「你運氣好,今年的海拉爾是近二十年來最美的海拉爾。」一下飛機,遇到的司機、小賣部的老板、酒店服務員、牧牛的男孩、年輕的屠夫、燒鍋的阿姨、啃羊棒骨的老奶奶都這樣說,「雨水多,水都漫過橋面了,草長得又綠又長!」
草原上的人一定熱愛夏天,它的變化是陡然而至的急促。云朵像小孩兒捏的棉花,隨手扔向天空,河流是打開的水龍頭一股腦兒漫向了山坡,就連牛、馬、羊也沒準備好,那一日,干枯的草料就不再吃了,集體出動,向山頂進發去吃新抽出來的嫩綠。誰都不知夏來是幾時,藏在林區、草坡、卵石、野芍藥之下的綠意筆鋒一轉噴濺而出,男人女人迫不及待踏上草地去跳舞,用圓滾滾的面龐和鮮衣怒馬去迎接短暫的、繁忙的、聲勢浩大的夏天,盛宴開始,夏氣盎然。
陽光下,山坡頂端盛開的山丹花。
「彩虹!彩虹!」一聲稚嫩劃開帳篷,在里頭躲雨的人紛紛跑出來向南邊的天空望去,那是一道掛在遠處紅屋頂上淡得沒影的彩虹。一切都迫不及待,當風刮來,烏云飄來,雨噼啪噼啪打下來的時候,人們朝著帳篷一擁而入,三個孩童調皮地掀起紙殼趴進去,對著雨點嬉笑尖叫,草地上就這樣呼啦啦長出一頂遮雨的「蘑菇」。也有不怕雨的老人,戴著一頂尖尖的羊毛呢帽子,右手揣進胸前的衣襟里,抽著煙,緩慢踱步,如同那只黑色長發的草原獒一樣漫不經心,他知道,這雨下不了幾時。果然,十分鐘,雨停了。沒等烏云散去,剛才那道彩虹便在濃密又有棱角的云層中潦草地顯現,好似所有的氣象都在慌忙入席。
午后的一陣暴雨,調皮的孩童徑直躲在紙殼下。
人卻是懶洋洋的,外人全然看不出在這片草地上明天要舉辦一場布里亞特婚宴。
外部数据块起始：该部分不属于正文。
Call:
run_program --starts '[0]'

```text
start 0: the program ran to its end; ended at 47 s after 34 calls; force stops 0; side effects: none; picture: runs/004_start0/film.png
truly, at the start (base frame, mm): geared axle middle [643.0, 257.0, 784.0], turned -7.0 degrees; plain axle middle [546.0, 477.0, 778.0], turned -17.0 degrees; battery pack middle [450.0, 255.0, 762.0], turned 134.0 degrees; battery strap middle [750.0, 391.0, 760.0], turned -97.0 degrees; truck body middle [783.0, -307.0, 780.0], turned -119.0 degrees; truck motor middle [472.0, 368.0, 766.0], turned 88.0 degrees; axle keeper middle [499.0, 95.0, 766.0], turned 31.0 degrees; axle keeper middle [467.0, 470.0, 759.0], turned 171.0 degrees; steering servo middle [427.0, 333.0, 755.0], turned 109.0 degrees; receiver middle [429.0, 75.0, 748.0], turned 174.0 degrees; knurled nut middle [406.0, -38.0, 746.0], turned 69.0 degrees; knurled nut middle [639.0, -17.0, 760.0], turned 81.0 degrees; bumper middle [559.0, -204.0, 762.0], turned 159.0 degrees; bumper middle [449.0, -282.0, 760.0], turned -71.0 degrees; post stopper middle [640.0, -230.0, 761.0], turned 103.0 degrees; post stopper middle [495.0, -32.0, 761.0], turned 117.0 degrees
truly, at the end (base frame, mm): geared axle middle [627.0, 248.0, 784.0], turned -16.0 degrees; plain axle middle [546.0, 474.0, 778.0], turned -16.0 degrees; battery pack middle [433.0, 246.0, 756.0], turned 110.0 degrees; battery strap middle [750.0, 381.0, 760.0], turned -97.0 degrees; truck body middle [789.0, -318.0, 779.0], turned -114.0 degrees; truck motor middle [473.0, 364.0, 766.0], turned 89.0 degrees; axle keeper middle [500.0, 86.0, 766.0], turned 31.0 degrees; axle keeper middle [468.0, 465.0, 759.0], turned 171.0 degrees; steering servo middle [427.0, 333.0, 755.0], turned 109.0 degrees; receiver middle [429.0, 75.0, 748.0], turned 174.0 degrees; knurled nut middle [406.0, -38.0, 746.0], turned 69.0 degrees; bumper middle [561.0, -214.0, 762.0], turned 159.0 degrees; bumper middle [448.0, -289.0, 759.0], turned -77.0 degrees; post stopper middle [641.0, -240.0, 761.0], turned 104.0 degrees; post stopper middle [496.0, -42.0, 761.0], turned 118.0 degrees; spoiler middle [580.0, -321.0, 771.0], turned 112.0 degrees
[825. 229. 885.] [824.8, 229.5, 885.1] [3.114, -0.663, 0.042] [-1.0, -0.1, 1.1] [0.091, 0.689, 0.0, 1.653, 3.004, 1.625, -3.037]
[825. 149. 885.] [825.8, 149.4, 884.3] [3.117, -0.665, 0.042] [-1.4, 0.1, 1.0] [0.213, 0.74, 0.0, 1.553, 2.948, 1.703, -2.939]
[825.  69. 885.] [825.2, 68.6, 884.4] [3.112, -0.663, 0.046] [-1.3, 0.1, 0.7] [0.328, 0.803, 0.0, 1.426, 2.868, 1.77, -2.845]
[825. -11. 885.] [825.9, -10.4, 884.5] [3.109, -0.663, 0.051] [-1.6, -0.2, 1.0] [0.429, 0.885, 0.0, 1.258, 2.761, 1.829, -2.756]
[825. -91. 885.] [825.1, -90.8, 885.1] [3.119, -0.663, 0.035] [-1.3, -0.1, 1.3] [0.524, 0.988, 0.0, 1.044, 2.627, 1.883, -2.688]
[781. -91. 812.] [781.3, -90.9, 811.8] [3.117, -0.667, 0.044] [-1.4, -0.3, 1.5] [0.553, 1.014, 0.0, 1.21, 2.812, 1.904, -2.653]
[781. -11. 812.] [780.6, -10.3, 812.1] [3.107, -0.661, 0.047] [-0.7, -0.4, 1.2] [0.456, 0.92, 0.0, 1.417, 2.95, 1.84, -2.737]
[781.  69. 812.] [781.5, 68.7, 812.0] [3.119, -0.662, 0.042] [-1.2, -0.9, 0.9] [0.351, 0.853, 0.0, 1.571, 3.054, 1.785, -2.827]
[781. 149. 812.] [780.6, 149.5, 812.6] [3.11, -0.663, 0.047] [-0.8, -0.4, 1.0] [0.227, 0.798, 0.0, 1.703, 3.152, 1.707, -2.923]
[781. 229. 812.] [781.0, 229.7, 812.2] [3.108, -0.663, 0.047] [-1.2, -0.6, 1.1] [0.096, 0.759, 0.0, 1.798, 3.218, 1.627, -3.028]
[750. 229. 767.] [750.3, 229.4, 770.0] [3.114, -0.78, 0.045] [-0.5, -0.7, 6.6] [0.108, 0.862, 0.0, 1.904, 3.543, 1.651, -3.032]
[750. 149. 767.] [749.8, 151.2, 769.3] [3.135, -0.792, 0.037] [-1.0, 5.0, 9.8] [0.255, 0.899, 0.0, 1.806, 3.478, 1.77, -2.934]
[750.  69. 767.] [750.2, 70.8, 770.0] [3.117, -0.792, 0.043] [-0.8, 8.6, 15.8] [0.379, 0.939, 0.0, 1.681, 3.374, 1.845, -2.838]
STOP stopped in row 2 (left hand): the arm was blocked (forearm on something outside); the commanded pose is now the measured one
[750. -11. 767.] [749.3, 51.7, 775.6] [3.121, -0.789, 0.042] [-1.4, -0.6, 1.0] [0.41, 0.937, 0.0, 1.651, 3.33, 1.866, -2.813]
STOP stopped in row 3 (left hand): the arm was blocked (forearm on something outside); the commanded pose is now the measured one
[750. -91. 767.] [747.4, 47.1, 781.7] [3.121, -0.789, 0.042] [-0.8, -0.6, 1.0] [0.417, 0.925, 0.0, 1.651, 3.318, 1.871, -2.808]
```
中午時分,我們穿過那頂由鋼筋和藍色尼龍布臨時搭建的帳篷,桌凳拼湊成長條擺放在中間,桌上幾盤羊骨肉、一壺奶茶、兩三盤油果子和千層酥。來前,我詢問需要注意的禮節,當地牧民想了又想,最后支支吾吾說出一句:「餓了自己吃,沒人招呼你。」果然,那兩三個男人見我們走來,依舊坐在桌前悠閑地喝肉粥 —— 那是羊肉碎熬的大米湯粥,放了胡蘿卜、土豆和大白菜,羊肉的鮮全靠那一抹鹽帶出來。油果子用牛油炸制,溫暖扎實。千層酥是果醬蛋糕的質地,臭李子熬成一層紅艷艷的酸甜醬被雪白的蛋糕坯夾在中間,化在口中的時候剛好可以喝一口奶茶。旁邊那盤羊肉呢,羊脂凝結,讓人不想現在動它,卻在男人不經意的打量下,挑出一條剛好被我也相中的肋排,真叫人懊惱!他掏出刀,向內刮出一片肥瘦相間的肉條,泡在滾燙的肉粥里,雪白的羊脂化成了油花,語氣嘆詞抑不住地在熱氣中輸出,吸、溜、嘖、嗦,讓人好生嫉妒。
提前一天,部分牛羊肉就已經煮好擺在了庫房內。
穿過去,又是一頂帳篷,這里好看極了,滿目都是女人。她們穿著不同深淺藍色,不同深淺黃色,不同深淺粉色,不同深淺各種顏色的長裙,裙肩是泡泡袖,裙擺膨大得像是有裙撐;頭上綁著各式花紋的頭巾,有些是半透明黃紅碎花紗巾,有些是藍底玫瑰花的針織方巾,有些又是純色白花的棉布巾;每個人又根據衣服和頭巾的顏色搭配不同材質的耳飾、項鏈、戒指,她們崇拜銀,不屑于金,于是你能在白銀里找到鑲嵌著的藍寶石、紅寶石、粉珊瑚、綠松石,像是雪地里的奇遇,叫人眼花繚亂,嘖嘖稱奇。總之是各種顏色在你眼前穿來走去。我猜,她們隨時準備提著牛奶桶,端著果子盤在草地上跳舞。注意!還有那靴子,在草地上穿裙袍如果不穿靴子一定被人笑話,硬朗的馬靴、雕花的尖頭皮靴、漸變色彩復古短靴,她們撩起裙擺打一個結,翻身就能踏上馬背去追趕羊群。
女人們在草原廚房制作辮子腸。
顯然,這是一個草原廚房。女人們在桌前切菜,在地上擇菜,在鍋前煮菜。帳篷內擺了三排長桌,一排供人休息,其他兩排擺放著食材,在盡頭有四口紅磚砌成的直徑 1 米的爐火一直燒著。一口鍋里煮著羊肉碎蔬菜粥,一口煮著肉,一口煮著雜碎,另一口則是奶茶。煮奶茶的婦人朝格吉德瑪身穿寶藍色長裙,戴著細小的藍寶石耳墜,染著粉玫瑰和藍桔梗的頭巾下有兩道細長的眉毛,額頭上輕露幾道細紋來,這提醒著她已經有一個 16 歲大的兒子。但這些褶兒實在無關緊要,她沒有涂抹胭脂的面龐潔凈飽滿,因為鍋爐的熱,染出兩朵薔薇色的紅暈,像從雷諾阿油畫中走出的那些個豐滿的女人。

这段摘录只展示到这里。